7

When running unit tests, I'm currently getting:

System.CalloutException: You have uncommitted work pending. Please commit or rollback before calling out

The issue is that I have a trigger that runs a callout after account update. So I need to set the mock callout before anything would update the account. The current test works if I comment out the second custom object logic (i.e. the second line would cause the trigger to fire again). However, if I send update accounts two separate times, it throws the above error.

My current approach is the following:

static testMethod void testNow() {
    Test.startTest();
    Test.setMock(HttpCalloutMock.class, new ThisIsMyMockCallout());

    List<Account> testAccs = makeNewAccounts(1,10); // Makes list of 1 account
    insert testAccs; // This works without mock since it doesn't update acc

    List<CustomObject> customObjs = makeNewCustomObs(testAccs);
    insert customObjs; // This needs mock as it updates account due to relation

    List<CustomObjectA> customObjsA = newMakeCustomObsA(customObjs,testAccs);
    insert customObjsA; // This needs mock as it updates account due to relation
    Test.stopTest();
    // A bunch of assertEquals tests
}

Any help would be great!

2
  • 1
    Did you try MultiMock ? or can the test be broken into two testmethods?
    – cropredy
    Commented Dec 24, 2015 at 17:19
  • @crop1645 MultiMock seems to be for when there are multiple response bodies; whereas, the trello callout just posts data to external site every time there is an updated account, so no need for multiple responses. Is this correct? Commented Dec 24, 2015 at 20:21

1 Answer 1

3

It appears to me, the issue that you're having is because of where you've located Test.startTest() in your test method. As I understand your description, you're still creating test data at the beginning of your method.

static testMethod void testNow() {

    Test.setMock(HttpCalloutMock.class, new ThisIsMyMockCallout());

    List<Account> testAccs = makeNewAccounts(1,10); // Makes list of 1 account
    insert testAccs; // This works without mock since it doesn't update acc

    Test.startTest();
    List<CustomObject> customObjs = makeNewCustomObs(testAccs);
    insert customObjs; // This needs mock as it updates account due to relation

    List<CustomObjectA> customObjsA = newMakeCustomObsA(testAccs);
    insert customObjsA; // This needs mock as it updates account due to relation
    Test.stopTest();
    // A bunch of assertEquals tests
}

That having been said, it also appears that the last two lines, you reference need the mock because they update the relation and fire the trigger. Each would fire the trigger separately. If that's the case, you would presumably use two methods to cover the testing of your trigger; one for each of these. The first method would cover the insert of customOjbs and the 2nd method would cover the insert of customObsA.

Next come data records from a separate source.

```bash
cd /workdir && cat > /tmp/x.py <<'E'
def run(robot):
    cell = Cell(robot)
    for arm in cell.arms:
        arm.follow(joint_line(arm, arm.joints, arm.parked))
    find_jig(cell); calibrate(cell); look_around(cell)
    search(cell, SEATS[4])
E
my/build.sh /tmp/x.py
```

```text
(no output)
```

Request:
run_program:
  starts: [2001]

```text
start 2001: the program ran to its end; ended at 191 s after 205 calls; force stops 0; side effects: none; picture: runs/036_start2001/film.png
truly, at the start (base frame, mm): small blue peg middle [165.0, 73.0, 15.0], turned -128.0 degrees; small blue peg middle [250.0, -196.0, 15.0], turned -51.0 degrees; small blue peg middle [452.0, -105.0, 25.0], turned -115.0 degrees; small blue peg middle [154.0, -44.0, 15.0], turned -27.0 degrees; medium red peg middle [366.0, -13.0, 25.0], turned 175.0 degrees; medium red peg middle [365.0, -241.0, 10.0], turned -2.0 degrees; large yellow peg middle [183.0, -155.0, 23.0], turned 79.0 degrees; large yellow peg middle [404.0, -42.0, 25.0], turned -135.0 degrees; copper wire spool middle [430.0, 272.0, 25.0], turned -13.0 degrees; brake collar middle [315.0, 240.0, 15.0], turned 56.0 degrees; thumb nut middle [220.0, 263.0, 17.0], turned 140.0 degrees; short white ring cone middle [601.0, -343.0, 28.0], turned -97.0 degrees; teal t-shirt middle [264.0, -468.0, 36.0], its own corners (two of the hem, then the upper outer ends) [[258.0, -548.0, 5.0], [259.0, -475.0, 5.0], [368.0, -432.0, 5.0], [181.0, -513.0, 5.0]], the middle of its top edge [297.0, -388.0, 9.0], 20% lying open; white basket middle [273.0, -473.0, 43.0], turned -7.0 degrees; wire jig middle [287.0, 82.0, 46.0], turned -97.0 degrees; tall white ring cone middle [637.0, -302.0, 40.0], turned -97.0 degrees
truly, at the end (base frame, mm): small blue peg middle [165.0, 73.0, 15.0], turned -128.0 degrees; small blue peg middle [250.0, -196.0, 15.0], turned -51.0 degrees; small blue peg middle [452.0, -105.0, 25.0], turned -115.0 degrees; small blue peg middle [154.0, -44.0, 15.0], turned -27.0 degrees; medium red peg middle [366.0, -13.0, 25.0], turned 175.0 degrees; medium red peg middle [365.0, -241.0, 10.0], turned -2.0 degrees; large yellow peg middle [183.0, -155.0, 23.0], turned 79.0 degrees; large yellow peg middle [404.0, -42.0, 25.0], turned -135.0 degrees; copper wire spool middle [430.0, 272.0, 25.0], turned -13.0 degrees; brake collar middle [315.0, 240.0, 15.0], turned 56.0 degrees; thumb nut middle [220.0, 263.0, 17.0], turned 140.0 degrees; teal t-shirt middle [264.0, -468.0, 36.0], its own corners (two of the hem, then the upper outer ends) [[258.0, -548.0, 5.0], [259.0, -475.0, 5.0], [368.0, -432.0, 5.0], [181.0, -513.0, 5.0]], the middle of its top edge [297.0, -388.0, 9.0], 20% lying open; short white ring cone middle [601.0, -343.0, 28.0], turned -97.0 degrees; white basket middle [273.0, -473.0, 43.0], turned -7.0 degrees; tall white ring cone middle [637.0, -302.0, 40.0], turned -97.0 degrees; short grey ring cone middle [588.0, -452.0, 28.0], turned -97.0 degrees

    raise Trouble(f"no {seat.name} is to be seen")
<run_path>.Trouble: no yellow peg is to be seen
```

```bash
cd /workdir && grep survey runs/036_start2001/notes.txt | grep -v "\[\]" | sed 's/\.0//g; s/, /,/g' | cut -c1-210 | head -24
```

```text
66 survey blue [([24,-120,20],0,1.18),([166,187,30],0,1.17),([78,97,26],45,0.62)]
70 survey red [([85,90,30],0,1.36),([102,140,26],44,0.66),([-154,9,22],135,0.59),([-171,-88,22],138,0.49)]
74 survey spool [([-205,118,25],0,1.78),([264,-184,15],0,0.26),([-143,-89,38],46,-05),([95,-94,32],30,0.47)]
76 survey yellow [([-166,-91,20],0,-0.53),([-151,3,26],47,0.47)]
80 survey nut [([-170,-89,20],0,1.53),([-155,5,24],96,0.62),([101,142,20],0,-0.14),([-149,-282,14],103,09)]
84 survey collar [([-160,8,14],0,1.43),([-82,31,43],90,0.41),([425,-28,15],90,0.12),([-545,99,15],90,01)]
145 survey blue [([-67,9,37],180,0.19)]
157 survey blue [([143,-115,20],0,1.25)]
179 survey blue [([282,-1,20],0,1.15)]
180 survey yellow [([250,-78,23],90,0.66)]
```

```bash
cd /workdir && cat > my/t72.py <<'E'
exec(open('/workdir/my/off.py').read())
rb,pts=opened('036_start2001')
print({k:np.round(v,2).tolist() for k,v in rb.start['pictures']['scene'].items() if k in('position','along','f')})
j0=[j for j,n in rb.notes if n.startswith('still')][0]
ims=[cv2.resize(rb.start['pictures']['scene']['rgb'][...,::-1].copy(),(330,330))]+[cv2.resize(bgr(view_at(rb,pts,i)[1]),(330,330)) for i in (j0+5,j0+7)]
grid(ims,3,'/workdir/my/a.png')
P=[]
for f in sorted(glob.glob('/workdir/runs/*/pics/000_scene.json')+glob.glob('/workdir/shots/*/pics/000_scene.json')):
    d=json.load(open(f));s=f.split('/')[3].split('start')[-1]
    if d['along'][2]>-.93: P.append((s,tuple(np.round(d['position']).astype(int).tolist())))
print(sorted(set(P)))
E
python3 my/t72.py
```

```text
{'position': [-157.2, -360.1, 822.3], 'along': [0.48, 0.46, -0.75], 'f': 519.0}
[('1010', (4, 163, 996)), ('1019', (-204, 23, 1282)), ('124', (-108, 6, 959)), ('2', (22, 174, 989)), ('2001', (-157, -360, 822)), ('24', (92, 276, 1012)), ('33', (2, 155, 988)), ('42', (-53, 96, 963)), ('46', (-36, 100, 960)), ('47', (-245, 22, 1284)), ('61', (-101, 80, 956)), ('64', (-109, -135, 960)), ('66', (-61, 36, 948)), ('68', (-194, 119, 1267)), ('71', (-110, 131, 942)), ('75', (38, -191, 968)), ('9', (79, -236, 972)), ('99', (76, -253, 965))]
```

The above assumes they don't need to be in the order you have them in your test method. If they do, then I believe you'd need to begin Test.startTest in your final test class after the insert of customObjs rather than before, using the mock as a response to it before the insert of the final list of records.

4
  • I tried repositioning the startTest() to no avail. I updated the simplified code above. The second custom object actually requires the first to be inserted, can I still split across two methods if this is the case? Commented Dec 29, 2015 at 16:56
  • You still should have two test methods. The first one should only cover the 1st insert and the mock response for that insert. The 2nd one should allow the mock response to the 1st insert to occur after which begin your test for the mock response to the 2nd insert. The Test.startTest() should be moved to the location of the 2nd insert in the 2nd method and would remain as you show now for the 1st. I hope that makes sense.
    – crmprogdev
    Commented Dec 29, 2015 at 17:16
  • Should the second method call the first method before startTest()? Since test methods cannot return anything, how does the second method get access to the records inserted in the first method? Sorry for the noob questions.. Commented Dec 29, 2015 at 17:45
  • Everything that's in the first method is repeated in the second method except that test.startTest is moved to the new location. It doesn't call the 1st method, it just calls the same code since it needs those records, but doesn't do it until the test begins. They'll be contained in the isolated test environment (assuming you're not using seeAllData) where they were created. You'll have MytestMethod1 and MytestMethod2.